Eaters of the Dead: The manuscript of Ibn Fadlan relating his experiences with the Northmen in A.D. 922

Author Crichton, Michael
Publication New York: Alfred A. Knopf, 1976
Number of Pages 193
Genres Fiction; Historical fiction
When Read November 1980

Abstract

This is a fictionalized retelling of what purports to be a true story of a sophisticated Arab traveler who, against his will, was taken to Scandinavia by a party of 12 Northmen who needed a 13th man to make up a lucky party. They eventually arrive at a troubled land having a serious blood feud with some sort of primitive tribe from the interior called the Wendol.

Much of the story is Ibn Fadlan's fascinating anthropological observations of the Northmen, with the rest being terrible fights with the Wendol - ending in much loss of life and the killing of both the "mother of the Wendol" and Buliwyf, the Norse hero. The Wendol are depicted as extremely primitive - possibly even Neanderthal.

Comments

A good Crichton type story - straight story with considerable historical instruction throughout. Nothing noteworthy about the writing except that there are some successful archaisms in the diction.

Notes From 2017-03-20

In 1996 I read a version of Beowulf and, when I read this book again in 2000, I understood that the story was a retelling of the Beowulf tale written, according to the author, on a dare from other English professors who told him that nobody could make Beowulf interesting to undergraduate students.

My write-up in 2000 is better than this one.

Noon, 22nd Century

Author Strugatsky, Arkady and Boris
Original Language Russian
Translators McGuire, Patrick
Publication New York: MacMillan, 1978
Copyright Date 1966
Number of Pages 319
Extras Introduction by Theodore Sturgeon
Genres Fiction; Science fiction; Short stories
When Read December 1980

Abstract

A collection of twenty separate but related stories all on the general theme of space exploration, the search for extra-terrestrial intelligence, the development of science and society, and the development of the human being.

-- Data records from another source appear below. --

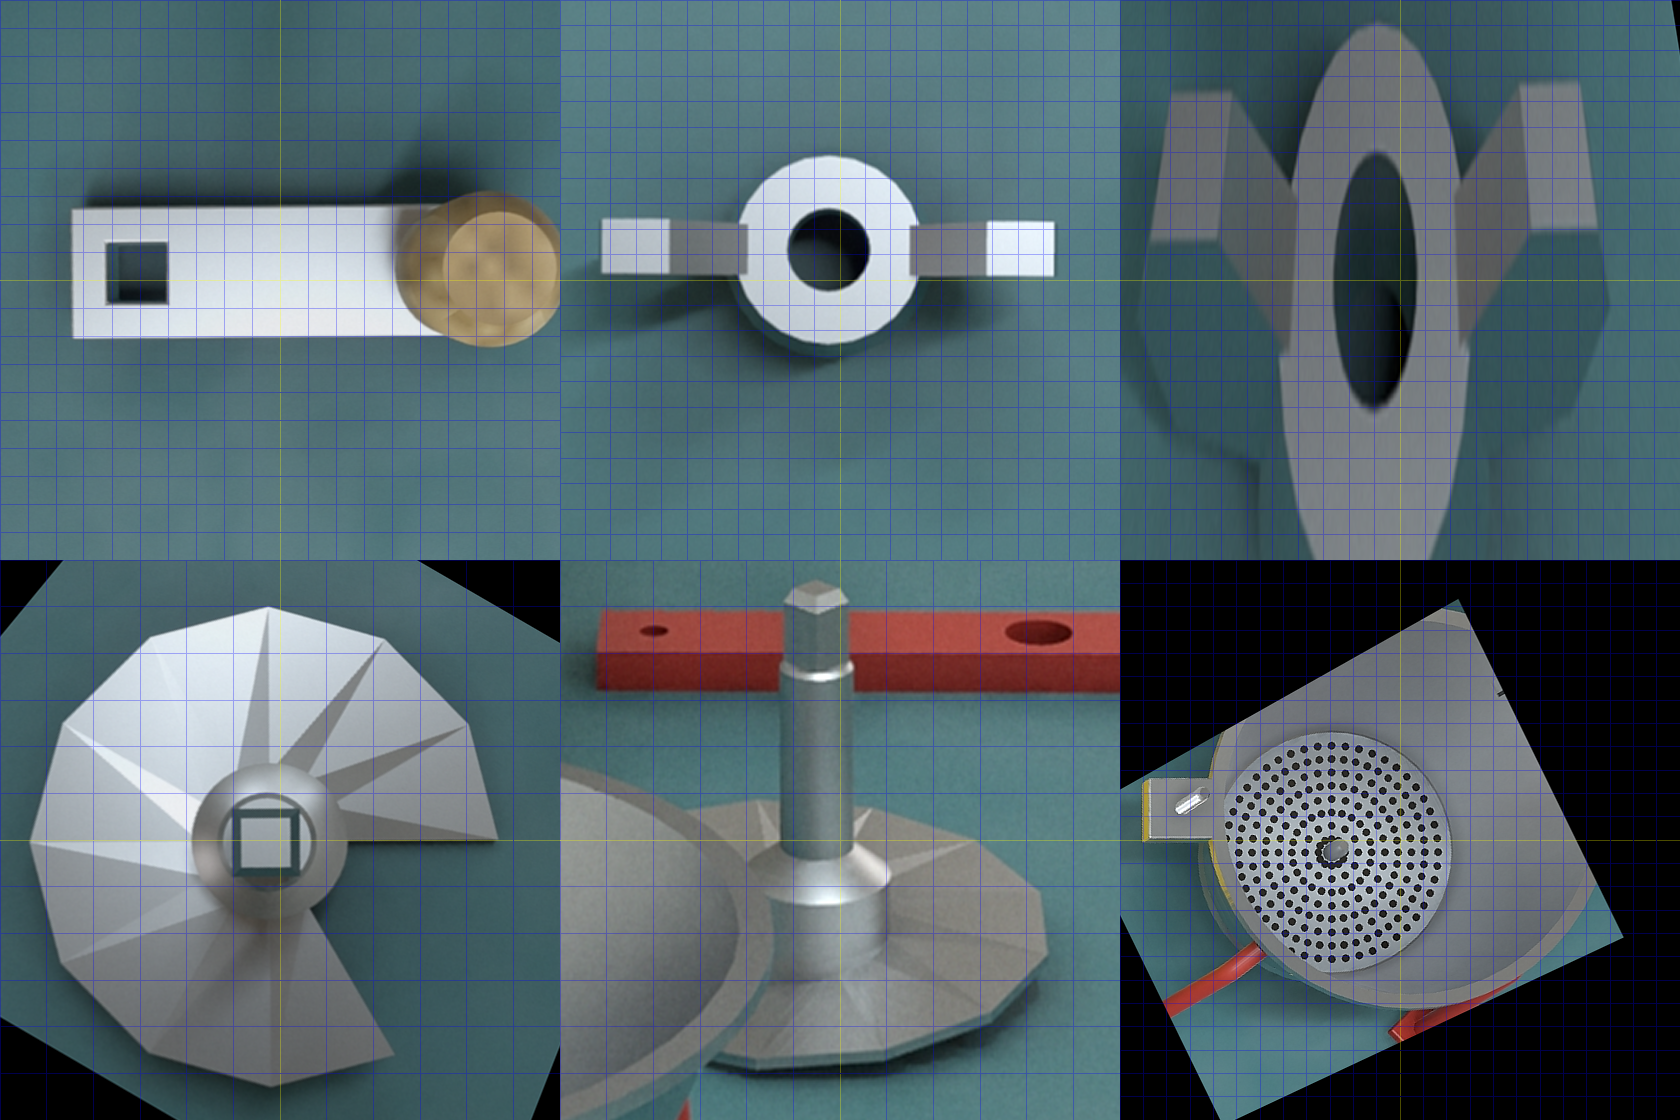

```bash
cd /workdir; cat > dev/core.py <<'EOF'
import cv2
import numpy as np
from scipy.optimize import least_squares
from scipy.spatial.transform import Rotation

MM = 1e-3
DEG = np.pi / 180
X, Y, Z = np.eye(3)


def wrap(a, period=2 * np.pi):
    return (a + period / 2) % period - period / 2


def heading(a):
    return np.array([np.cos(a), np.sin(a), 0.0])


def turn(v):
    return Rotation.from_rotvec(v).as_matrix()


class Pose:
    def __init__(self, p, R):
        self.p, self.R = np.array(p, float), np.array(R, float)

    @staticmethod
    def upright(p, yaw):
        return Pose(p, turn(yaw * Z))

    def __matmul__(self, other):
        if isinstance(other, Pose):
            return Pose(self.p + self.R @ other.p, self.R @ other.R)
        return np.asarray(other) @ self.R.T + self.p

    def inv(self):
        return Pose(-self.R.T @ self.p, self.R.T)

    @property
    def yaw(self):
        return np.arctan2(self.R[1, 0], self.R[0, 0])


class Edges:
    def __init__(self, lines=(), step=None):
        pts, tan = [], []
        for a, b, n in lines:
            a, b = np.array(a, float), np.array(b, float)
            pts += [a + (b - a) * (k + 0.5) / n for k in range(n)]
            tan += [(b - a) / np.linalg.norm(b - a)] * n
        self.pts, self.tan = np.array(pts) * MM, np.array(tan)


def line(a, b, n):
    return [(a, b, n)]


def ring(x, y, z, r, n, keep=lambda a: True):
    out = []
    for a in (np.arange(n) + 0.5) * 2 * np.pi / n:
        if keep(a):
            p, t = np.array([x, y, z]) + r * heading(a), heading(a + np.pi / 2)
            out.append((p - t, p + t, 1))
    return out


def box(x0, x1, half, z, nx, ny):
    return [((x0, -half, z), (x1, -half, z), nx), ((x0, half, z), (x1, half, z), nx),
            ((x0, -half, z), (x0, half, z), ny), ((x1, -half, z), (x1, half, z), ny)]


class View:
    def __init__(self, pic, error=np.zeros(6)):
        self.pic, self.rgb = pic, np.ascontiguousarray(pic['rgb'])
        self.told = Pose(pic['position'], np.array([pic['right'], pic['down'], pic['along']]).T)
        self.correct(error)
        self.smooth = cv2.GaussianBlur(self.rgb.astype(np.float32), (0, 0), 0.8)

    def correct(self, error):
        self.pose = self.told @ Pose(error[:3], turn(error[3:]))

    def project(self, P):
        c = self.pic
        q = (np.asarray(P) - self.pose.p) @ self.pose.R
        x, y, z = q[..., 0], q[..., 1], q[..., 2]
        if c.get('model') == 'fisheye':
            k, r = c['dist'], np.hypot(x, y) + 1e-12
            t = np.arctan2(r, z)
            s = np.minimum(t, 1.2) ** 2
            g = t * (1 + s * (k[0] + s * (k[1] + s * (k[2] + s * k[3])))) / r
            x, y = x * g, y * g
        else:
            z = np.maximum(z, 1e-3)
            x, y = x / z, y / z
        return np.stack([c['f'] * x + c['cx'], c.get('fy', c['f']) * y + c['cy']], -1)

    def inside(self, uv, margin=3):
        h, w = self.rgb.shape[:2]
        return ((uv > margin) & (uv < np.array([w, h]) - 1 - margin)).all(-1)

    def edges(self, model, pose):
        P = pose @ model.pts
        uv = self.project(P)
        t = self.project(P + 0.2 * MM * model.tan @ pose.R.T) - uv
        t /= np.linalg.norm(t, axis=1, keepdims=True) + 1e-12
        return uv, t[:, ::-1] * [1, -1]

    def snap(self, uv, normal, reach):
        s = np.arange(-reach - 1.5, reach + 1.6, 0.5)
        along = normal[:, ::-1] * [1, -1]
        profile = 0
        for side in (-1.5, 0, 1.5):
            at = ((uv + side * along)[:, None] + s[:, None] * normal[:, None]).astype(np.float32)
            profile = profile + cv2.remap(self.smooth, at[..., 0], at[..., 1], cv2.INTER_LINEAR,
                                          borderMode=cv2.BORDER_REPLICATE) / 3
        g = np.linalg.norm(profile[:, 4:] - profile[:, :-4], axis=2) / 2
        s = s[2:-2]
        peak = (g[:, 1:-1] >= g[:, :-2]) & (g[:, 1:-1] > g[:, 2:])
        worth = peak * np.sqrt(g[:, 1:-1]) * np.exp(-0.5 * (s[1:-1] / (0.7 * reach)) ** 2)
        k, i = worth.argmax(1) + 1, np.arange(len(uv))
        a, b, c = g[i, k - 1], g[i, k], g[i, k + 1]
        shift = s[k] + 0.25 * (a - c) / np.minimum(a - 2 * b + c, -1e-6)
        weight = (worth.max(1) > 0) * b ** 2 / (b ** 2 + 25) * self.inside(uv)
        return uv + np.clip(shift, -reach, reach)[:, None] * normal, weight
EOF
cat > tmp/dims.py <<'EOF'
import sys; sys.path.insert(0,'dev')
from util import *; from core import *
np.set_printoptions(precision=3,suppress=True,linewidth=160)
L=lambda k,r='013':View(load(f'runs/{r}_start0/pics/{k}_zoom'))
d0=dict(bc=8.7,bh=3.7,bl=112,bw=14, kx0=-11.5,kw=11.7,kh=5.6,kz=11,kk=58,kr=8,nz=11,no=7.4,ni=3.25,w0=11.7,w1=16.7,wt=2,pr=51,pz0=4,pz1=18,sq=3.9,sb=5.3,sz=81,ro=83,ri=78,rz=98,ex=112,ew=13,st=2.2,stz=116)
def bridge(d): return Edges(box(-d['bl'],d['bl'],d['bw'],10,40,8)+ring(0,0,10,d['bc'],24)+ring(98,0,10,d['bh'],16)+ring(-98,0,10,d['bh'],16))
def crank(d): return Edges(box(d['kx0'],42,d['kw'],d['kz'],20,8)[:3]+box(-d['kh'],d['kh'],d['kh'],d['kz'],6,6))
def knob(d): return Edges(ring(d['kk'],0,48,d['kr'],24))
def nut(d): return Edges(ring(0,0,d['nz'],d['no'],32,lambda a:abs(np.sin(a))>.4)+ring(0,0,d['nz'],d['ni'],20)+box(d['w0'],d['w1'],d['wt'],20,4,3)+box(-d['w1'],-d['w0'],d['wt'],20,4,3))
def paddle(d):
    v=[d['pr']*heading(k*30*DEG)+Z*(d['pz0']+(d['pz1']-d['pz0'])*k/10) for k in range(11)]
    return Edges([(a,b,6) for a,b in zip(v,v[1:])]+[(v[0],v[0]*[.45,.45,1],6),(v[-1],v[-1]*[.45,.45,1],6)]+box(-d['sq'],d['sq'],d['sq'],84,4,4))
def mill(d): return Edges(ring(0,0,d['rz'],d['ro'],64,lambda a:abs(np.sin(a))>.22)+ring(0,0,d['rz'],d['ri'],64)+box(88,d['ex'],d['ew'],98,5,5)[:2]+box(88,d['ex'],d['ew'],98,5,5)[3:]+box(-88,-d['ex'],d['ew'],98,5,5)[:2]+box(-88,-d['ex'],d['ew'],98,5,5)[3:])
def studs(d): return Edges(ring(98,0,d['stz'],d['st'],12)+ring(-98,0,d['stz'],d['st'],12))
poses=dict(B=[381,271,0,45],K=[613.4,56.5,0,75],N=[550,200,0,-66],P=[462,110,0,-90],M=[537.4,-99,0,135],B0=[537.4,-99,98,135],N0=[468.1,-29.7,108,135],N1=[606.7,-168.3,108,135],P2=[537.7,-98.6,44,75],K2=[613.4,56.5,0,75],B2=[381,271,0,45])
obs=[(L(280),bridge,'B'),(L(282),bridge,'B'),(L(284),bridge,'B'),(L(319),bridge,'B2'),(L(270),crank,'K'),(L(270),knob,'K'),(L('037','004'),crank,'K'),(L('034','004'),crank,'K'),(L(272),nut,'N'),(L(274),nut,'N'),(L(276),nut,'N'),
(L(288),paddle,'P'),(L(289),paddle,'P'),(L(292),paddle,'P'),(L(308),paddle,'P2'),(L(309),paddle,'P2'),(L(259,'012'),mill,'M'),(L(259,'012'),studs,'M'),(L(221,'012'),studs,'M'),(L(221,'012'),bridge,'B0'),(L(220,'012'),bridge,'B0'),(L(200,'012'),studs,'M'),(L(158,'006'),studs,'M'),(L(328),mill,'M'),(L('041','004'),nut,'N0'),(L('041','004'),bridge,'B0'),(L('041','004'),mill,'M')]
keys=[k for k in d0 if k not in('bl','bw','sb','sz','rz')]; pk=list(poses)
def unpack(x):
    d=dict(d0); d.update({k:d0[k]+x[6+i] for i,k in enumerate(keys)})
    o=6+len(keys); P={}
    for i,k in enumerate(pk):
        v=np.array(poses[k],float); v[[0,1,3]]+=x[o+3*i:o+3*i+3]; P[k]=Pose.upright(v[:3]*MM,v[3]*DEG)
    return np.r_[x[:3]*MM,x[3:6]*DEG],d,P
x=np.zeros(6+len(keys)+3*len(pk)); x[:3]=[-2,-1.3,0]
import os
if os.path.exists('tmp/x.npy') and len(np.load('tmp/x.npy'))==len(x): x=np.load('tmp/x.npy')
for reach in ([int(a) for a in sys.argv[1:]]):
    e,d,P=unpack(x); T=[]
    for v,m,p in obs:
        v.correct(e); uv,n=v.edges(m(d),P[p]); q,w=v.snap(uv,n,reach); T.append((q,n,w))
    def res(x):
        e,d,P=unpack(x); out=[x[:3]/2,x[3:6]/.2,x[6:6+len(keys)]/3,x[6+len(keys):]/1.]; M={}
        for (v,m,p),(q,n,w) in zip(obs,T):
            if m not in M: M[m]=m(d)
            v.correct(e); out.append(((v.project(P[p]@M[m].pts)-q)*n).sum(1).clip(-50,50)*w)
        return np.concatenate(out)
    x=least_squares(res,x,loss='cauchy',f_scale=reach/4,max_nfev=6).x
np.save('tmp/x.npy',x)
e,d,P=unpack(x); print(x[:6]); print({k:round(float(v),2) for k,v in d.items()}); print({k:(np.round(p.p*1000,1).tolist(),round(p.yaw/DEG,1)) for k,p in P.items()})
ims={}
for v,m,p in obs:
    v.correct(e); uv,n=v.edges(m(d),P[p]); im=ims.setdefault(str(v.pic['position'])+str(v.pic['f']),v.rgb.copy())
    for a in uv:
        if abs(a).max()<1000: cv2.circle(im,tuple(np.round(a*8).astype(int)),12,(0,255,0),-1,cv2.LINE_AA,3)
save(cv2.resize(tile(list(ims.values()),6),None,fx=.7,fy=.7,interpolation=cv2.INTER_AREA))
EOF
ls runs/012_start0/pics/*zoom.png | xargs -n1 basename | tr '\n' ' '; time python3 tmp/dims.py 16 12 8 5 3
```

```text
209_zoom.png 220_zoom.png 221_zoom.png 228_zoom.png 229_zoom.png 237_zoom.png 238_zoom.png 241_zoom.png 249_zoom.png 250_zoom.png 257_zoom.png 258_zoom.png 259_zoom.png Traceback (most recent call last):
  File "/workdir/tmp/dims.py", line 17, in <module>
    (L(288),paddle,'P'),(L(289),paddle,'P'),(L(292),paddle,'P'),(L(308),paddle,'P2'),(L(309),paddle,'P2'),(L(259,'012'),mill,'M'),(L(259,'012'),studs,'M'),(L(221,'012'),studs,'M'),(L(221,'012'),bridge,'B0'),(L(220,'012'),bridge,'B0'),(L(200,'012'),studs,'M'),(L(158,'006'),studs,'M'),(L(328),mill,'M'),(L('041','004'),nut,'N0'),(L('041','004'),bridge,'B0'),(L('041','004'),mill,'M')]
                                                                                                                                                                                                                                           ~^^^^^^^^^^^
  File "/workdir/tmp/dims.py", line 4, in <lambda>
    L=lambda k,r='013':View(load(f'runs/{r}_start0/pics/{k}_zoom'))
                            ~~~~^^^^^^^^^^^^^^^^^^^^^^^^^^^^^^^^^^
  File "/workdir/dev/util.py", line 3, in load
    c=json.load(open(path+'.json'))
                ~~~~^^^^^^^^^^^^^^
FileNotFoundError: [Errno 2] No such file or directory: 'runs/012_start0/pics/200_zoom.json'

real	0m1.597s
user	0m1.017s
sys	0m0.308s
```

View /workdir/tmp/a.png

The stories begin with the first baby born on Mars in the 21st century and conclude in the 22nd. Each story is independent, yet many common characters move through them. The men are all typical Strugatsky heroes - as further developed in the later novels. They are bright, humane, inclined towards childlike foolishness and bravado. They are all involved in existential dilemmas and in a search for deep commitments.

The stories are striking for their scientific imagination as well as their spiritual quest. Three men test out an "embryomech" - a programmed device that can be dropped on a planet and will build, out of local materials, whatever it has been programmed to do, buildings, spaceships, whatever. A "spacer" returns from a visit to a planet emitting radio waves and meets a man tagging marine animals with radio devices - he never says so outright, but worries terribly that he has been tagged by an alien race. Some people land on "a planet with all the conveniences" and find that it is a biological land in which an advanced civilization lives by genetic rather than mechanical or electrical engineering. The earth people decide that they are not equipped to properly represent the human race and so immediately depart.

Comments

All of the stories are good. The characterizations are fairly simple and the plots never come to any conclusions, but the themes and the imagination are very powerful/

Notes From 2017-03-20

I remember bits and snatches of these stories. The "spacer" referenced above discovers that he is emitting radio signals. He is examined carefully with scanning equipment but no transmitter can be found. It seems that his body itself is emitting the signals in a fashion that cannot be further localized. It is deeply unnerving because this technology and its purposes seem as far advanced over him as his technology and its purposes are to the lower animals that he has tagged. He wants never to go back to the planet and can't help being at least a little anxious back on earth.